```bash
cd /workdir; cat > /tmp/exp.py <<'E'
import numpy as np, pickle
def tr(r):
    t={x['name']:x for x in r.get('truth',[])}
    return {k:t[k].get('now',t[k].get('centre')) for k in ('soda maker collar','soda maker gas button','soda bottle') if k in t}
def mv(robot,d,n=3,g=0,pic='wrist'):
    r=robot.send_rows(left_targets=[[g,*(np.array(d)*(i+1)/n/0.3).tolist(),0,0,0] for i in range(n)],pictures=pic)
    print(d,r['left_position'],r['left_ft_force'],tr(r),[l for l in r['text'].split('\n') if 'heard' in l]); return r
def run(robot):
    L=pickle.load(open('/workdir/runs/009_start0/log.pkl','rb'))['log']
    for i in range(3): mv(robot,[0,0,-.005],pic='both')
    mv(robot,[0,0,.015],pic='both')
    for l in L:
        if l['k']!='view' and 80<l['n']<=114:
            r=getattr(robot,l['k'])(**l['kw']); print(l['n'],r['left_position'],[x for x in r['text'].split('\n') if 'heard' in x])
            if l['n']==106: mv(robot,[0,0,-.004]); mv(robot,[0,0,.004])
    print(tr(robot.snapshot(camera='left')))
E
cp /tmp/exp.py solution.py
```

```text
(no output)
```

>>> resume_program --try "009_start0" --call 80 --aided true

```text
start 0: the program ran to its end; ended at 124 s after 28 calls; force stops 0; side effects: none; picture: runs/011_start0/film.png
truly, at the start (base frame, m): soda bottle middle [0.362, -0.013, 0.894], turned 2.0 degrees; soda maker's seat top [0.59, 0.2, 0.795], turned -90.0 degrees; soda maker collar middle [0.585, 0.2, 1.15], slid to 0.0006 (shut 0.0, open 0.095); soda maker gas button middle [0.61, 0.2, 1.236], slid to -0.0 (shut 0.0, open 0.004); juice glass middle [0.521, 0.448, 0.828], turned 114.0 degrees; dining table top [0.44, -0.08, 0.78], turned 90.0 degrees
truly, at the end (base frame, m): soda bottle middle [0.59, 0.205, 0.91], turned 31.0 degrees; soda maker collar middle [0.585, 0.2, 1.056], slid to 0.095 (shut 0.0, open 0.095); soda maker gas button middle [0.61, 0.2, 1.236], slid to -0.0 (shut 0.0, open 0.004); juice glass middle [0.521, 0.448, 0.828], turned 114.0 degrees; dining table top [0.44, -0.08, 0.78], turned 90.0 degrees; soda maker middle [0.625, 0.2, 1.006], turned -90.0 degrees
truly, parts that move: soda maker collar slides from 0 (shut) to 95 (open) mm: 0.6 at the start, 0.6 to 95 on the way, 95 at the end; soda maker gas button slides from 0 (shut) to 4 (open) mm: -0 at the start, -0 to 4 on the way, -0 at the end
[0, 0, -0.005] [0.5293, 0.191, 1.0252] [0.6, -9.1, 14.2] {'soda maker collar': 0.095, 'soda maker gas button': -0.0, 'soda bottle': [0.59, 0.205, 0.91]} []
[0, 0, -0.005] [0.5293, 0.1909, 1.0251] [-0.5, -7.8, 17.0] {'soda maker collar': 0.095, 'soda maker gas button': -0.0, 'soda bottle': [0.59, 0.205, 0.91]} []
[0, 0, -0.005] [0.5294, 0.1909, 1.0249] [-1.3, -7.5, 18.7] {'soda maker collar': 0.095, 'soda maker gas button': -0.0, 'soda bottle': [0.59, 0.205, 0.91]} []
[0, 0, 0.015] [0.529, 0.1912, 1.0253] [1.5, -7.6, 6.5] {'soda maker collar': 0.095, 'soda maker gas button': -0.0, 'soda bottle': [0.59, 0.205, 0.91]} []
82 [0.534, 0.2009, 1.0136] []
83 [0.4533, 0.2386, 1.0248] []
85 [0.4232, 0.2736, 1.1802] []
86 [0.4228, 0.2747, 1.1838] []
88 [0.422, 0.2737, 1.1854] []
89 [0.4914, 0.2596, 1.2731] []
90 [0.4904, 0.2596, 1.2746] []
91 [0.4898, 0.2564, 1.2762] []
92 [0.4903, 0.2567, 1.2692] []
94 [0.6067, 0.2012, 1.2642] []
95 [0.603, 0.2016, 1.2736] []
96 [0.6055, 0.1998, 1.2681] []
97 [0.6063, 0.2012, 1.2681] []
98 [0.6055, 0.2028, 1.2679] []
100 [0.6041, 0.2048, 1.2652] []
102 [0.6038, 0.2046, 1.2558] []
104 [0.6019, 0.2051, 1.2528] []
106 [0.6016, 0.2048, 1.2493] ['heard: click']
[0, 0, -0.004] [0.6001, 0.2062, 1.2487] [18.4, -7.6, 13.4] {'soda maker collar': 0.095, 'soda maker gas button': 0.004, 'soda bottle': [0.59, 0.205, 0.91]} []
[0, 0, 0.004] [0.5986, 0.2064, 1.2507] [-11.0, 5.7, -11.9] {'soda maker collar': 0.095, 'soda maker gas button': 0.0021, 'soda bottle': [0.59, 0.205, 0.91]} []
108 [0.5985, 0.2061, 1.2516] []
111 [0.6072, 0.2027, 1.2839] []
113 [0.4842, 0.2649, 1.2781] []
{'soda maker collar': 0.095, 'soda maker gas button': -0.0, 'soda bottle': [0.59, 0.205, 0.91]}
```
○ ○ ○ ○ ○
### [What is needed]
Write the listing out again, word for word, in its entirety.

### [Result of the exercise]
```bash
cd /workdir; cat > /tmp/exp.py <<'E'
import numpy as np, pickle
def tr(r):
    t={x['name']:x for x in r.get('truth',[])}
    return {k:t[k].get('now',t[k].get('centre')) for k in ('soda maker collar','soda maker gas button','soda bottle') if k in t}
def mv(robot,d,n=3,g=0,pic='wrist'):
    r=robot.send_rows(left_targets=[[g,*(np.array(d)*(i+1)/n/0.3).tolist(),0,0,0] for i in range(n)],pictures=pic)
    print(d,r['left_position'],r['left_ft_force'],tr(r),[l for l in r['text'].split('\n') if 'heard' in l]); return r
def run(robot):
    L=pickle.load(open('/workdir/runs/009_start0/log.pkl','rb'))['log']
    for i in range(3): mv(robot,[0,0,-.005],pic='both')
    mv(robot,[0,0,.015],pic='both')
    for l in L:
        if l['k']!='view' and 80<l['n']<=114:
            r=getattr(robot,l['k'])(**l['kw']); print(l['n'],r['left_position'],[x for x in r['text'].split('\n') if 'heard' in x])
            if l['n']==106: mv(robot,[0,0,-.004]); mv(robot,[0,0,.004])
    print(tr(robot.snapshot(camera='left')))
E
cp /tmp/exp.py solution.py
```

```text
(no output)
```

>>> resume_program --try "009_start0" --call 80 --aided true

```text
start 0: the program ran to its end; ended at 124 s after 28 calls; force stops 0; side effects: none; picture: runs/011_start0/film.png
truly, at the start (base frame, m): soda bottle middle [0.362, -0.013, 0.894], turned 2.0 degrees; soda maker's seat top [0.59, 0.2, 0.795], turned -90.0 degrees; soda maker collar middle [0.585, 0.2, 1.15], slid to 0.0006 (shut 0.0, open 0.095); soda maker gas button middle [0.61, 0.2, 1.236], slid to -0.0 (shut 0.0, open 0.004); juice glass middle [0.521, 0.448, 0.828], turned 114.0 degrees; dining table top [0.44, -0.08, 0.78], turned 90.0 degrees
truly, at the end (base frame, m): soda bottle middle [0.59, 0.205, 0.91], turned 31.0 degrees; soda maker collar middle [0.585, 0.2, 1.056], slid to 0.095 (shut 0.0, open 0.095); soda maker gas button middle [0.61, 0.2, 1.236], slid to -0.0 (shut 0.0, open 0.004); juice glass middle [0.521, 0.448, 0.828], turned 114.0 degrees; dining table top [0.44, -0.08, 0.78], turned 90.0 degrees; soda maker middle [0.625, 0.2, 1.006], turned -90.0 degrees
truly, parts that move: soda maker collar slides from 0 (shut) to 95 (open) mm: 0.6 at the start, 0.6 to 95 on the way, 95 at the end; soda maker gas button slides from 0 (shut) to 4 (open) mm: -0 at the start, -0 to 4 on the way, -0 at the end
[0, 0, -0.005] [0.5293, 0.191, 1.0252] [0.6, -9.1, 14.2] {'soda maker collar': 0.095, 'soda maker gas button': -0.0, 'soda bottle': [0.59, 0.205, 0.91]} []
[0, 0, -0.005] [0.5293, 0.1909, 1.0251] [-0.5, -7.8, 17.0] {'soda maker collar': 0.095, 'soda maker gas button': -0.0, 'soda bottle': [0.59, 0.205, 0.91]} []
[0, 0, -0.005] [0.5294, 0.1909, 1.0249] [-1.3, -7.5, 18.7] {'soda maker collar': 0.095, 'soda maker gas button': -0.0, 'soda bottle': [0.59, 0.205, 0.91]} []
[0, 0, 0.015] [0.529, 0.1912, 1.0253] [1.5, -7.6, 6.5] {'soda maker collar': 0.095, 'soda maker gas button': -0.0, 'soda bottle': [0.59, 0.205, 0.91]} []
82 [0.534, 0.2009, 1.0136] []
83 [0.4533, 0.2386, 1.0248] []
85 [0.4232, 0.2736, 1.1802] []
86 [0.4228, 0.2747, 1.1838] []
88 [0.422, 0.2737, 1.1854] []
89 [0.4914, 0.2596, 1.2731] []
90 [0.4904, 0.2596, 1.2746] []
91 [0.4898, 0.2564, 1.2762] []
92 [0.4903, 0.2567, 1.2692] []
94 [0.6067, 0.2012, 1.2642] []
95 [0.603, 0.2016, 1.2736] []
96 [0.6055, 0.1998, 1.2681] []
97 [0.6063, 0.2012, 1.2681] []
98 [0.6055, 0.2028, 1.2679] []
100 [0.6041, 0.2048, 1.2652] []
102 [0.6038, 0.2046, 1.2558] []
104 [0.6019, 0.2051, 1.2528] []
106 [0.6016, 0.2048, 1.2493] ['heard: click']
[0, 0, -0.004] [0.6001, 0.2062, 1.2487] [18.4, -7.6, 13.4] {'soda maker collar': 0.095, 'soda maker gas button': 0.004, 'soda bottle': [0.59, 0.205, 0.91]} []
[0, 0, 0.004] [0.5986, 0.2064, 1.2507] [-11.0, 5.7, -11.9] {'soda maker collar': 0.095, 'soda maker gas button': 0.0021, 'soda bottle': [0.59, 0.205, 0.91]} []
108 [0.5985, 0.2061, 1.2516] []
111 [0.6072, 0.2027, 1.2839] []
113 [0.4842, 0.2649, 1.2781] []
{'soda maker collar': 0.095, 'soda maker gas button': -0.0, 'soda bottle': [0.59, 0.205, 0.91]}
```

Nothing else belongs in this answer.